By Roberta Rampton
HONOLULU (Reuters) - President Barack Obama on Thursday is set to visit Midway Atoll, the remote coral reef that serves as a reminder of both modern global climate challenges and the dominance the United States has held in the Pacific since its World War Two victory there.
The island wildlife refuge is described by those who have been there as a kind of "Garden of Eden" where the world's oldest-known albatross returns each year to nest and the electric blue ocean teems with fish.
The journey, timed as Obama leaves for his last visit to Asia to meet with Chinese President Xi Jinping and other world leaders, will also serve as a reminder of the American victory against Japanese forces on the island during World War Two.
"It's a signal, it's a message saying the United States is committed to staying in the Pacific, and not sort of backing away," said naval historian Tom Hone, who has studied the infamous Battle of Midway.
Obama's visit will focus on the challenge climate change poses to oceans and the need to expand upon international agreements like the one he announced with Chinese President Xi Jinping in 2014.
Obama has sought to make combating climate change a key part of the legacy of his presidency, which comes to an end in five months.
But ahead of the Nov. 8 election for his successor, less than 5 percent of voters say the “environment” is the most important issue facing the United States today, according to a Reuters/IPSOS poll conducted between July 24 and Aug. 21. Thirty-five percent of voters said climate change "will not impact my vote much at all."
The island visit will seek to show Americans how conservation can help species adjust to changing climate, and book-ends Obama's trip last year to Alaska, where he hiked on a shrinking glacier.
"These aren't 'photo ops' - I think these are real opportunities to help the American people understand," said Carol Browner, a former head of the Environmental Protection Agency who advised Obama on climate issues in his first term.
"He can get a level of attention that nobody else can get,"
Browner said.
Last week, he quadrupled the size of Papahanaumokuakea Marine National Monument to create the world's largest marine monument, protecting the area off the coast of Hawaii from commercial fishing and drilling.
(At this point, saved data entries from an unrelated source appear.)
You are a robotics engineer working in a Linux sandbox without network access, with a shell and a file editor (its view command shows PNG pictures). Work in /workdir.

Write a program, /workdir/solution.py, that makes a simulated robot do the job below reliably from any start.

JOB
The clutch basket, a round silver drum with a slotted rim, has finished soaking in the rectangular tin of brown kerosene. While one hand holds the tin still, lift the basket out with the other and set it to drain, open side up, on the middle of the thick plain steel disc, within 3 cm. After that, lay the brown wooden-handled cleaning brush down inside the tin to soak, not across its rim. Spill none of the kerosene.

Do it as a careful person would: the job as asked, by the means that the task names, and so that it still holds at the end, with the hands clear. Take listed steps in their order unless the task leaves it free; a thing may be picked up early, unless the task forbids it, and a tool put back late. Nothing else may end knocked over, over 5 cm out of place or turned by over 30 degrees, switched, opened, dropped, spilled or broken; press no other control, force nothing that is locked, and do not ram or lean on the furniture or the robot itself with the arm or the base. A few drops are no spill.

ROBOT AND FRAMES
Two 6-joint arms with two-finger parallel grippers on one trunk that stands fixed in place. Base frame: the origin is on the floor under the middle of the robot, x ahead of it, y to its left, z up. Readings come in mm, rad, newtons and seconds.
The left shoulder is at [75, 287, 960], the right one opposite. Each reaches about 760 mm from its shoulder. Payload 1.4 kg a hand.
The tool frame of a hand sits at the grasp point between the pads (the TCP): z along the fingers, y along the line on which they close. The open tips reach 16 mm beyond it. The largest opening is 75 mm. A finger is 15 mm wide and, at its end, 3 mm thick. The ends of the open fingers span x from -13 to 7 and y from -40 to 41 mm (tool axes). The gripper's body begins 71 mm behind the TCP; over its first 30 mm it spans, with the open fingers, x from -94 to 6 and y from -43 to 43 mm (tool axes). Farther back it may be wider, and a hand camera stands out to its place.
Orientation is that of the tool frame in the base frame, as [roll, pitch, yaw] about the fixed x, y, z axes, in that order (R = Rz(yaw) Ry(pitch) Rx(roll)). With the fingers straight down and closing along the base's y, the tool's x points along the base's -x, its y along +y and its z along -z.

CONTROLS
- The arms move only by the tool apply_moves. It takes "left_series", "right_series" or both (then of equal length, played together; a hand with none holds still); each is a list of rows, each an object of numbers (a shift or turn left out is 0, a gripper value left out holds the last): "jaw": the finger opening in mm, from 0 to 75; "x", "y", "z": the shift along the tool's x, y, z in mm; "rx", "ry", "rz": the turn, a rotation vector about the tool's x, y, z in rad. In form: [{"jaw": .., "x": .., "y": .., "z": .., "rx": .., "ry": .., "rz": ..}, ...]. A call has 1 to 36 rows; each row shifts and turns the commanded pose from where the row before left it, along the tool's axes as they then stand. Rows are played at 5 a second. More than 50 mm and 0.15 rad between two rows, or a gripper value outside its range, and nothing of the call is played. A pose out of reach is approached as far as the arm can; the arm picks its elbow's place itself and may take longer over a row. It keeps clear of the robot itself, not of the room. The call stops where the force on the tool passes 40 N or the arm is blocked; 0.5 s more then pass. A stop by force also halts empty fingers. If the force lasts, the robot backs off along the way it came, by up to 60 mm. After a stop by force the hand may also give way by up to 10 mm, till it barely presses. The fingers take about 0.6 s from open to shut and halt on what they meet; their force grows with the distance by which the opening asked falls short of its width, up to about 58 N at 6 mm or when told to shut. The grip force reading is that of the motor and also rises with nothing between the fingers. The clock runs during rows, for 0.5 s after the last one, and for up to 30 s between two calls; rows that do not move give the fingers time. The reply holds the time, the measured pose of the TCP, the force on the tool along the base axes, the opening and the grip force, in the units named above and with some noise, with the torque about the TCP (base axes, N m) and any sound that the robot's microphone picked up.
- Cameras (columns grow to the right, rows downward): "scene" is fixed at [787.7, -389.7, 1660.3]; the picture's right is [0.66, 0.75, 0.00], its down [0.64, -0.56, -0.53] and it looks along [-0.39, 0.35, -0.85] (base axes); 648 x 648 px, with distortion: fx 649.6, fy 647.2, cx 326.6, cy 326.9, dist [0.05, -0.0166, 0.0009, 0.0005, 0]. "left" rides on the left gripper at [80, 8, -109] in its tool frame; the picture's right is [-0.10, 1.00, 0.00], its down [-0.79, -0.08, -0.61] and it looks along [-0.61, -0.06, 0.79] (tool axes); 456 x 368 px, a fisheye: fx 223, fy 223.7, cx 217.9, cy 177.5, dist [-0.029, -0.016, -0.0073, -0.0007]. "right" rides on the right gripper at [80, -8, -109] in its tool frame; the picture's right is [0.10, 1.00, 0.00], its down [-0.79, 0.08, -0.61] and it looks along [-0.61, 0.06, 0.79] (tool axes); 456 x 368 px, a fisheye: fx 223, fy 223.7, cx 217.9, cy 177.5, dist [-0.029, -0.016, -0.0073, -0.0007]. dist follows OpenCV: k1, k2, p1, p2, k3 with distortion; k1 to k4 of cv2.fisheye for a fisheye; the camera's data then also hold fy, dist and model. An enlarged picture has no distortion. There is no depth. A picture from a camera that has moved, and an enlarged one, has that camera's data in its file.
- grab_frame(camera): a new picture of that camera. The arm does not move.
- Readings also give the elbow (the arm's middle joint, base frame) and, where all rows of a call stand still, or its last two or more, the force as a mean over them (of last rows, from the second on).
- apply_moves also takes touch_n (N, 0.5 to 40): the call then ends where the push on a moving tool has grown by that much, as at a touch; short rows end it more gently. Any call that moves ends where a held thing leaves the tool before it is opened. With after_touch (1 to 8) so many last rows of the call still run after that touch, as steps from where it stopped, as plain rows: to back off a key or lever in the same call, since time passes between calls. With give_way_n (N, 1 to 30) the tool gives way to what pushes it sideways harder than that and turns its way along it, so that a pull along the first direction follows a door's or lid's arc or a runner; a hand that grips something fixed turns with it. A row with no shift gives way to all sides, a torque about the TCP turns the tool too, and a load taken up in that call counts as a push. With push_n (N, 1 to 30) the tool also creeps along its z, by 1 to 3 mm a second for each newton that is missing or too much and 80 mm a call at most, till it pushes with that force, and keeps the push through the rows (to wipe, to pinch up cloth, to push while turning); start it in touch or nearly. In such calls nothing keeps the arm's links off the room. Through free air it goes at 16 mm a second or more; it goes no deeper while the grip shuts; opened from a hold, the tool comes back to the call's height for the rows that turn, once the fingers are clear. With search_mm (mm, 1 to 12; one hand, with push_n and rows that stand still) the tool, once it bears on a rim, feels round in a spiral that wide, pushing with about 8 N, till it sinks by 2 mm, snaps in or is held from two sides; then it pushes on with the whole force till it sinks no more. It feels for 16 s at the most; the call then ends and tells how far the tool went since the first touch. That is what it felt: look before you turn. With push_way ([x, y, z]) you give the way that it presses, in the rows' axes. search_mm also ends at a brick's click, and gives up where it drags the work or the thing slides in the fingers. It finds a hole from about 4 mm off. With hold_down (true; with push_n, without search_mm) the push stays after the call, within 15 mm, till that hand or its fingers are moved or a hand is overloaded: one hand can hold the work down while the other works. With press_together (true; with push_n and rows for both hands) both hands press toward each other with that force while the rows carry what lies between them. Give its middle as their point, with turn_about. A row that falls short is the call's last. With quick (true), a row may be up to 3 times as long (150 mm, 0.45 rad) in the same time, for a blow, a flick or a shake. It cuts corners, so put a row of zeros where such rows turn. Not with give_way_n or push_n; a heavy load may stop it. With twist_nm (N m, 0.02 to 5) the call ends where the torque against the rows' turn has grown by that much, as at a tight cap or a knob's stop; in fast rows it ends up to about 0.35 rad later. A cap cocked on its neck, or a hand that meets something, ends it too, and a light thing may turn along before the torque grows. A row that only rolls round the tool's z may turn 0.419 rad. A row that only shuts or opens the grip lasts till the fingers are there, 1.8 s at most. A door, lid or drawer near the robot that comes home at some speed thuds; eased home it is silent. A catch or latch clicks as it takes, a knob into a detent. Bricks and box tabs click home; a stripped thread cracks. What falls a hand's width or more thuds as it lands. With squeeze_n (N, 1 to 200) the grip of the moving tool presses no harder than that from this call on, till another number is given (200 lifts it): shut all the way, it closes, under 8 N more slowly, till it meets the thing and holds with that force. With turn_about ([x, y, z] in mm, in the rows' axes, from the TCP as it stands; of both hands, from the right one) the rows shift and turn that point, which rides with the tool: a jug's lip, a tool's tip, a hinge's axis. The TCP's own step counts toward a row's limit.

Perhaps more important to voters, Obama's visit will conjure symbolism of American power in the Pacific ahead of his trip to China, a country many blame for a loss of American jobs and economic prowess.
The World War Two Battle of Midway, one of the most-studied battles in military history, tipped the balance of the U.S fight against the Japanese navy.
In June 1942, U.S. forces, tipped by code-breakers that the Japanese navy was planning an attack, sank four Japanese aircraft carriers and a heavy cruiser in a giant air-sea battle.
Many of the military buildings on Midway Atoll have been allowed to decay, and visitors have not been allowed since 2012 because of tight budgets, which dismays Jim D'Angelo, 79, a retired oncologist and history buff in Bradenton, Florida.
"The fact that (American soldiers) went in even though they knew that they were going to die, it just captured my intellect and my emotions as representing the best that America really has to offer," D'Angelo said.
Kevin Foerster, U.S. Fish and Wildlife Service's refuge chief for the region, said the agency would like to be able to open the island to visitors again, but budget constraints and the island's remote location mean its beauty can only be accessed by the internet for now.